I press Arthur’s wound hard. Blood leaks out from between my fingers. Arthur lifts his hand and places it over mine on the wound in his abdomen. It’s clearly a great effort. His already gray face blanches even more.
“Don’t move,” I say, frantic. The mess of his lauvan twitches and spasms around my hand. Because we are so close, every touch of his lauvan with mine opens me to his agony. Sweat runs down my temple. My free hand searches for his lauvan. Arthur’s eyes roll back in his head before they stabilize on my face.
“Arthur, I can’t—I can’t fix this. Oh goddess, I don’t know how to fix this.”
Arthur pulls his lips back in an attempt at a smile. His graying hair is streaked with crusted blood from the battle.
“Merlin. Merlin, it’s too late. I’m dying.”
Tears begin to flow down my face in an unending stream. Arthur closes his eyes briefly. When they open, I see acceptance and peace.
“Take care of Guinevere. Please, Merlin, promise me.”
“Of course.” I force the words through my thickening throat.
“And Merlin?” His eyelids flutter.
“Yes?”
“Thank you for being here. You’re always here when I need you. If—” he gasps for air briefly. “If I ever have the chance to come back, I promise I will. Your people believe in rebirth of the spirit, and why not? There’s so much more I want to do.” His hea
d lolls to the side. “I will find you.”
With his last breath, Arthur’s lauvan loosen from his body and float through the air like dandelion seeds in the breeze. As they leave, they fade from the familiar spring green I’ve come to cherish to a translucent gray that quickly disintegrates into nothing, leaving only a few pale strands lying limp on his torso, lifeless. Arthur’s lauvan disappear, and my lauvan that were connected to him flutter untethered between us. An aching, overwhelming sense of emptiness rips at my insides. My tears drip onto his chest.
“Don’t leave me alone, Arthur.” The blood leaking through my fingers from the wound on his abdomen slows, and then stops. I start to sob, pressing my forehead into his chest. “Don’t go where I can’t follow.”
CHAPTER XXX
“It’s good to see you again, Merry,” Dr. Dilleck says when I enter her office. She’s dressed in a matching pink sweater and blouse combo that suits her midnight-blue lauvan. She tucks her hair behind an ear in a gesture I recognize from last time—it must be a nervous tic. She smiles on my approach to the couch, but the smile falters when she sees my face. Huh. I didn’t realize I looked as bad as all that. She asks gently, “Is there anything you’d like to talk about in particular today?”
I sit heavily on the couch. I don’t play around this time. Braulio’s death weighs too profoundly on me for games.

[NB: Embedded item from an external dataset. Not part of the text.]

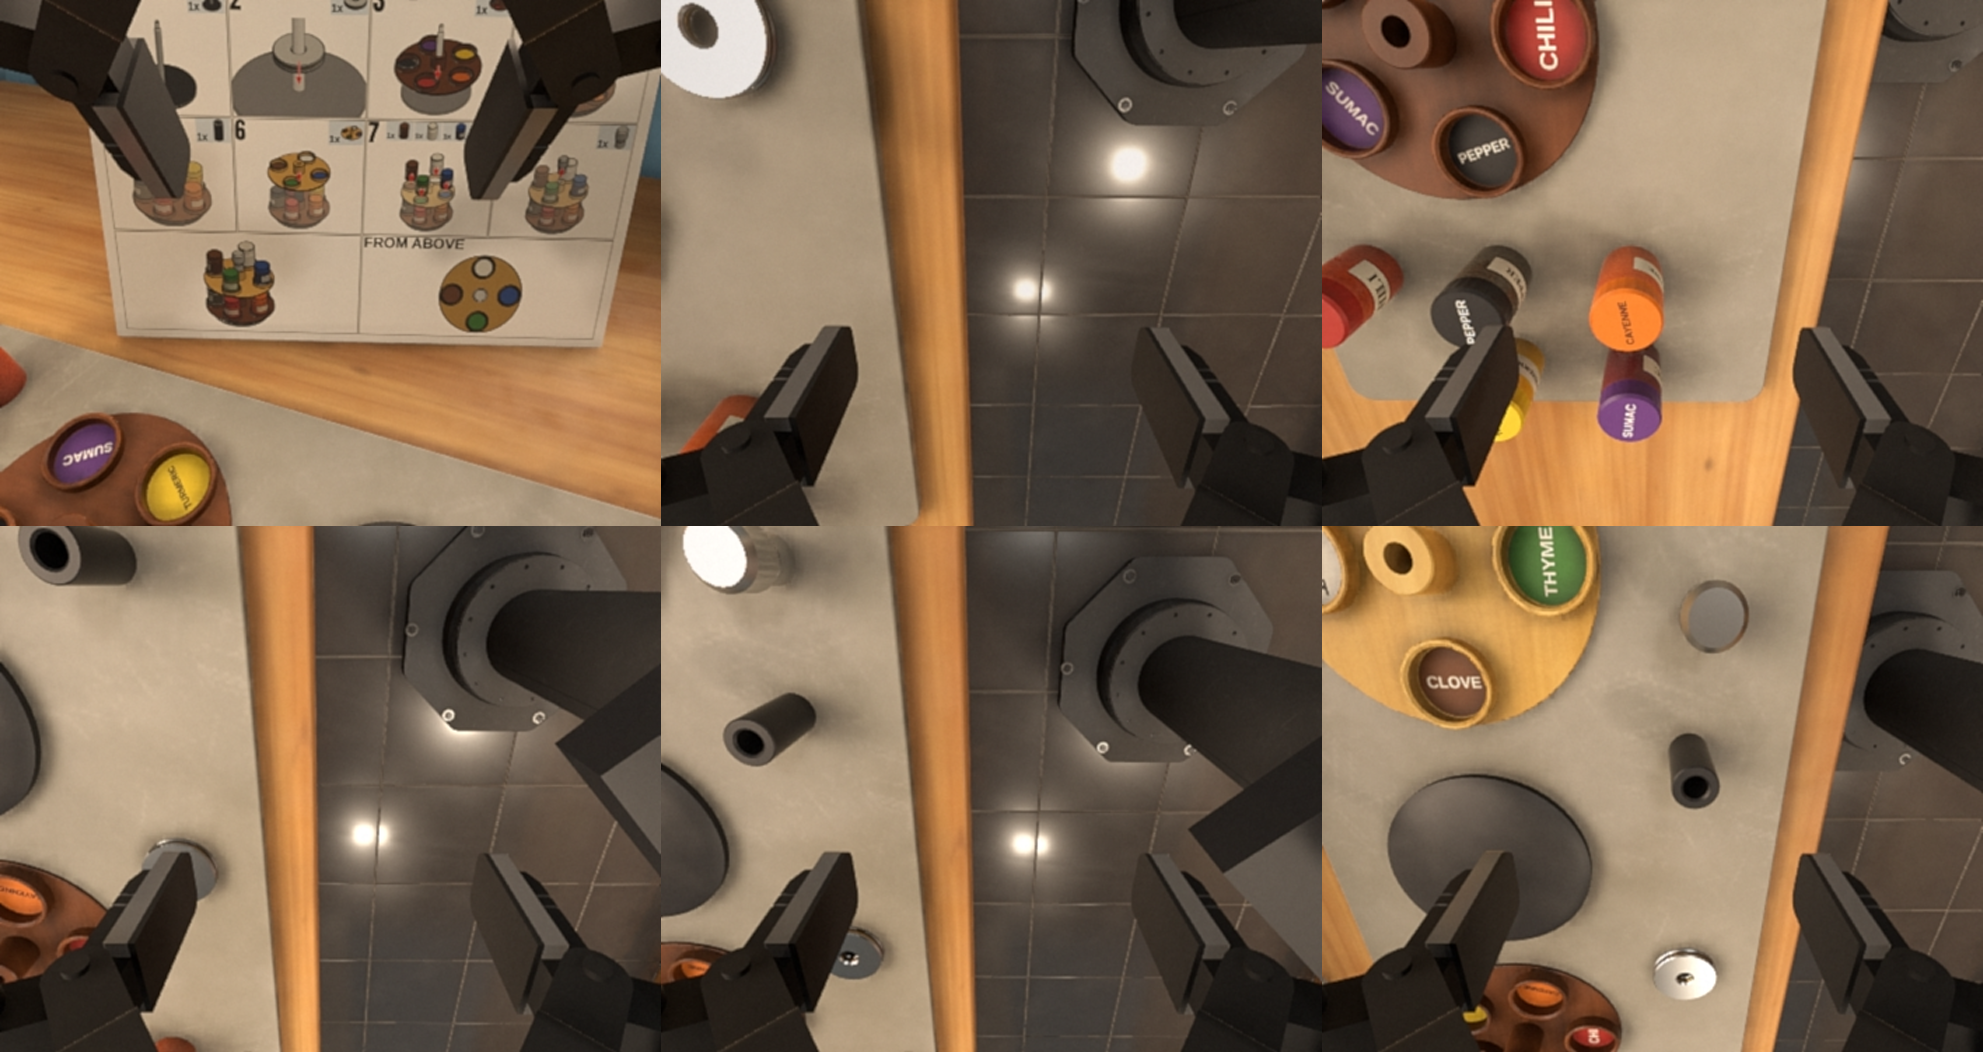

I sigh, wondering what to say, wondering why I’m here again. It seemed like a good idea yesterday after hearing the news about Braulio. Now I feel dull resignation settle over me like a deep muffling snowfall. I just want to sleep, to lose myself in memories if I can’t have oblivion. At least my memories are old wounds, familiar bruises that I know how to deal with. Braulio’s death is still too sharp.
“I don’t know why I came,” I say. My voice sounds slow and heavy. “This was a mistake. I should go.”
“Merry, please.” Dr. Dilleck leans forward as if she will get up and force me back down to the couch, although I haven’t yet moved. “Please stay. Please tell me what’s troubling you.”